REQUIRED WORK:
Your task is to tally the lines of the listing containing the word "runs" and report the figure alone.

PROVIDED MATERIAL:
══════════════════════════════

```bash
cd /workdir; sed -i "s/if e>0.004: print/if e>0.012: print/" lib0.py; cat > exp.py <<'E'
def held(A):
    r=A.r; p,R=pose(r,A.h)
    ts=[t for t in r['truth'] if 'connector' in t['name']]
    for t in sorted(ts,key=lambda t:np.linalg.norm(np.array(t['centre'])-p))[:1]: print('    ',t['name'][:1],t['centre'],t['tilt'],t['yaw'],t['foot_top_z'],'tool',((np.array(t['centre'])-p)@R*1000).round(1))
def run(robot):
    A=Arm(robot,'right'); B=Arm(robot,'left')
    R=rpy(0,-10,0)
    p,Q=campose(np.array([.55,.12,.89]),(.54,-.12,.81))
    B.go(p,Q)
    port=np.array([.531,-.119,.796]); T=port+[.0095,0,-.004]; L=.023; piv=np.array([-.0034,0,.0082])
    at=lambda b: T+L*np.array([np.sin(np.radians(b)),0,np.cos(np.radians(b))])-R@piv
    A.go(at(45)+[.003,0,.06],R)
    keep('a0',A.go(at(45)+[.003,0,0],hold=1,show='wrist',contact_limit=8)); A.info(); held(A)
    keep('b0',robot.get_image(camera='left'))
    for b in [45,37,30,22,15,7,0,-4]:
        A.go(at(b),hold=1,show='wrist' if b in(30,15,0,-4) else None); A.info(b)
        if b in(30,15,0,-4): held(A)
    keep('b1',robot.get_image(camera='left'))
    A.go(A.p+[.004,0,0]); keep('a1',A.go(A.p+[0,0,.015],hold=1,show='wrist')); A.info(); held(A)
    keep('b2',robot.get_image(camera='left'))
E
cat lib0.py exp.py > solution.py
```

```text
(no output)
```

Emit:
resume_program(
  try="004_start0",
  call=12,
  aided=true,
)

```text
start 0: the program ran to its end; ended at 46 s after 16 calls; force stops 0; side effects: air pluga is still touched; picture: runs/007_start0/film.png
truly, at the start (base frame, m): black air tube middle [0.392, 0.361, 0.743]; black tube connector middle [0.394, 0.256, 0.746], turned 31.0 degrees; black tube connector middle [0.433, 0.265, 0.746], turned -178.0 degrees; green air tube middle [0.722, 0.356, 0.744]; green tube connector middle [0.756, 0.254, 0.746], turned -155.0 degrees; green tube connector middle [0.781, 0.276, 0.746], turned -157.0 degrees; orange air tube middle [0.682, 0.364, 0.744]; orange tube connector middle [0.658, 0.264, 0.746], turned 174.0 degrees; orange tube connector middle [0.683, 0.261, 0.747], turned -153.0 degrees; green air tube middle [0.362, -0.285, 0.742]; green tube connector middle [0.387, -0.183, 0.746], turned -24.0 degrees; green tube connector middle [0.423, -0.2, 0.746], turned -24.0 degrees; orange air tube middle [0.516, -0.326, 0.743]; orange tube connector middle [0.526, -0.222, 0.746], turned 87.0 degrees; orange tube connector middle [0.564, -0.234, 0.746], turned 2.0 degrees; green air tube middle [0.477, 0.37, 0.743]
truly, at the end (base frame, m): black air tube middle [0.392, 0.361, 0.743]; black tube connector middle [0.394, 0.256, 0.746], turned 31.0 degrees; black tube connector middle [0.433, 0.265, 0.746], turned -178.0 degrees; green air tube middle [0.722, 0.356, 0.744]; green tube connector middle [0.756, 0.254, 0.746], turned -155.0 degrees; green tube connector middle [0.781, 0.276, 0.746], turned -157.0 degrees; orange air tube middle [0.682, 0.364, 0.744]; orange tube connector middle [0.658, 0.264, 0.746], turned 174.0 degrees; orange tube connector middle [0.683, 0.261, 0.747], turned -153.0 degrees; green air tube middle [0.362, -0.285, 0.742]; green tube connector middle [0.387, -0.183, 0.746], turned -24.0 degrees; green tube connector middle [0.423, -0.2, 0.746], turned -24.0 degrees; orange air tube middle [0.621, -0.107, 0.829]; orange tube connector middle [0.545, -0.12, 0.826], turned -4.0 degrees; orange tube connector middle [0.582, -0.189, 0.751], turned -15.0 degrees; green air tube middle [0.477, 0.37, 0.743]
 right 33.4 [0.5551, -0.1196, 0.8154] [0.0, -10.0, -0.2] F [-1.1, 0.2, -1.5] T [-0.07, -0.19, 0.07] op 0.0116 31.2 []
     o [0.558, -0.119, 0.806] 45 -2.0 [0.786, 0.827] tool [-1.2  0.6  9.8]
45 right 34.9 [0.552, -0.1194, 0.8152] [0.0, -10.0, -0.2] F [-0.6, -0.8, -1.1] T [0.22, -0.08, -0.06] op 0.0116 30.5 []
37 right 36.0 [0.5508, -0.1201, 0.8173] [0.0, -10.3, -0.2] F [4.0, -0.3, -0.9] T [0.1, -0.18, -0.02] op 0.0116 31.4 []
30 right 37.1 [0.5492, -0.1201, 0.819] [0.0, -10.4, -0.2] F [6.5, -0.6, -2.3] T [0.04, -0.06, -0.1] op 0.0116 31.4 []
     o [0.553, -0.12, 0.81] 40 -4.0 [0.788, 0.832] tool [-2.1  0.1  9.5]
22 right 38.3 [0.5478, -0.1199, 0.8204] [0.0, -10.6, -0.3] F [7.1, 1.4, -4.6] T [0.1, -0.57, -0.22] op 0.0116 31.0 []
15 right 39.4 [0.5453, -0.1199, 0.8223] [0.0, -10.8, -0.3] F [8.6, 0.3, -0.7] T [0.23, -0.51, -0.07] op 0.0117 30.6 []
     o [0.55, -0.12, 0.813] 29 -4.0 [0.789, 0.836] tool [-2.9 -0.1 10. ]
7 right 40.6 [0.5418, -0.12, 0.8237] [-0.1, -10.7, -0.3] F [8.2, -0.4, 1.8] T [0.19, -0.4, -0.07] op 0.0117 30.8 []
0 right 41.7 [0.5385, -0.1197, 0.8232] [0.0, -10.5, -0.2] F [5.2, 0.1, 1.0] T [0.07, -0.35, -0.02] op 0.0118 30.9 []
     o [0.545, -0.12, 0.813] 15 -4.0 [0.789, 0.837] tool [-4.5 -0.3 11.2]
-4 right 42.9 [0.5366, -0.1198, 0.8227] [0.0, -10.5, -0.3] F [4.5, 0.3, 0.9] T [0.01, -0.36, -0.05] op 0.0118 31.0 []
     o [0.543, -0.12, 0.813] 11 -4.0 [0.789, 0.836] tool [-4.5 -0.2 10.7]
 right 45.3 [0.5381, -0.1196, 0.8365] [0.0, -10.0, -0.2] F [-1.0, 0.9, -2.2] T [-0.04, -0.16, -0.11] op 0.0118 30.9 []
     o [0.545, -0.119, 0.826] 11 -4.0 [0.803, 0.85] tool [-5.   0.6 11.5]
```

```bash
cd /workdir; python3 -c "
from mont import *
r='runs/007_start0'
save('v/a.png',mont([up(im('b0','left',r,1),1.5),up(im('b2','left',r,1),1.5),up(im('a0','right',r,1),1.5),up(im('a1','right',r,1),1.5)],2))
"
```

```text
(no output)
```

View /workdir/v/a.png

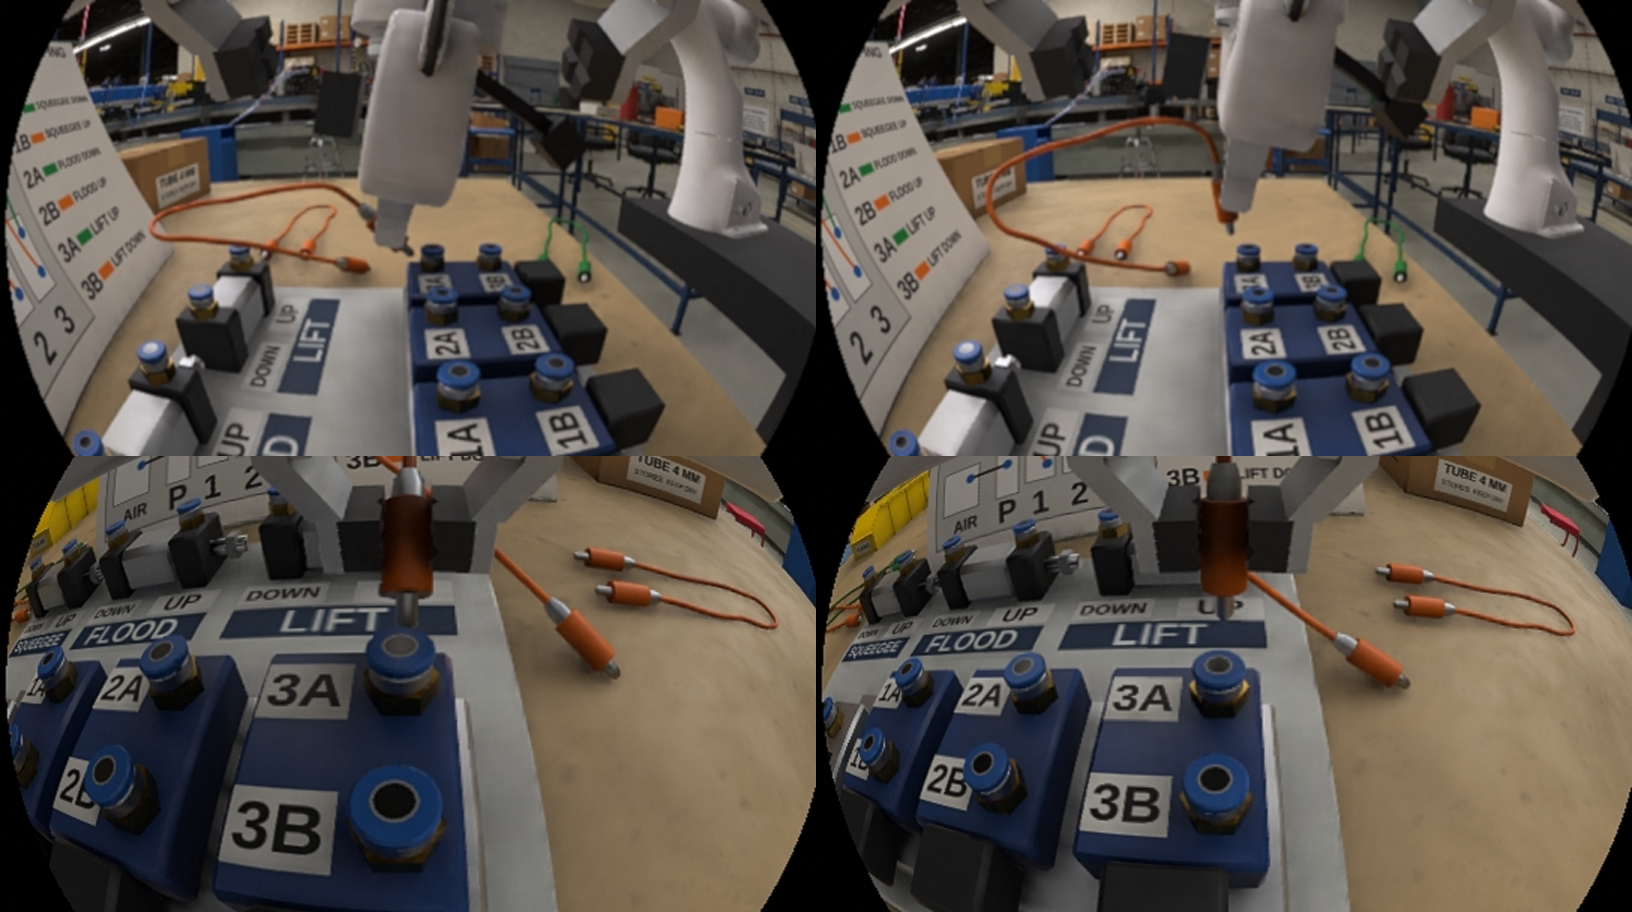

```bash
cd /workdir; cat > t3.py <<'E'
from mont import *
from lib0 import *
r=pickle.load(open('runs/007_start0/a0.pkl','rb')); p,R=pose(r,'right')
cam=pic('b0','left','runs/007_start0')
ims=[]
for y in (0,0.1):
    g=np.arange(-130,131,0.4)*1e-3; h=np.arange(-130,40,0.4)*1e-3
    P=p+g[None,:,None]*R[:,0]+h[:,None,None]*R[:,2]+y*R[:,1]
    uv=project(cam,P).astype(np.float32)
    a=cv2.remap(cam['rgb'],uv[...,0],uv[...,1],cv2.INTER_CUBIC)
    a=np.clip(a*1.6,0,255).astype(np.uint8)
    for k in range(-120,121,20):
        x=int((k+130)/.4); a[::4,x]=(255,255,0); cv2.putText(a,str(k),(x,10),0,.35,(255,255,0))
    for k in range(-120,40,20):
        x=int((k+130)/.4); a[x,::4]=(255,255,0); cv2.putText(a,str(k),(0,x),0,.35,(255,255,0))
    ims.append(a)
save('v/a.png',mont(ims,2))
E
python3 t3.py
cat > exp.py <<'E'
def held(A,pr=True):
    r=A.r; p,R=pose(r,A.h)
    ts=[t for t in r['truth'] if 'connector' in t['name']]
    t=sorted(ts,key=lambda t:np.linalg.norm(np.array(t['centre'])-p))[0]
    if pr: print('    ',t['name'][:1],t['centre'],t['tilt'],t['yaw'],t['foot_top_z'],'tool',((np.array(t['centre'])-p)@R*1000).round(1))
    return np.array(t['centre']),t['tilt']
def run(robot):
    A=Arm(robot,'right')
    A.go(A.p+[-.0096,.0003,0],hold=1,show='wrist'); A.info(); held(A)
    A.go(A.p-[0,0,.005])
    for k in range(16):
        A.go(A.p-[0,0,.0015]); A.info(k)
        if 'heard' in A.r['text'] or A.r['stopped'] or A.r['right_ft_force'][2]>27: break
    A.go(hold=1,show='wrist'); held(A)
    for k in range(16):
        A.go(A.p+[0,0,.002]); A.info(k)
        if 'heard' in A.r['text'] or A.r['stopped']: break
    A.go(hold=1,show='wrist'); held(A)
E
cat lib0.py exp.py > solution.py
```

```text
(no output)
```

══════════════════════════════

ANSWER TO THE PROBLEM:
4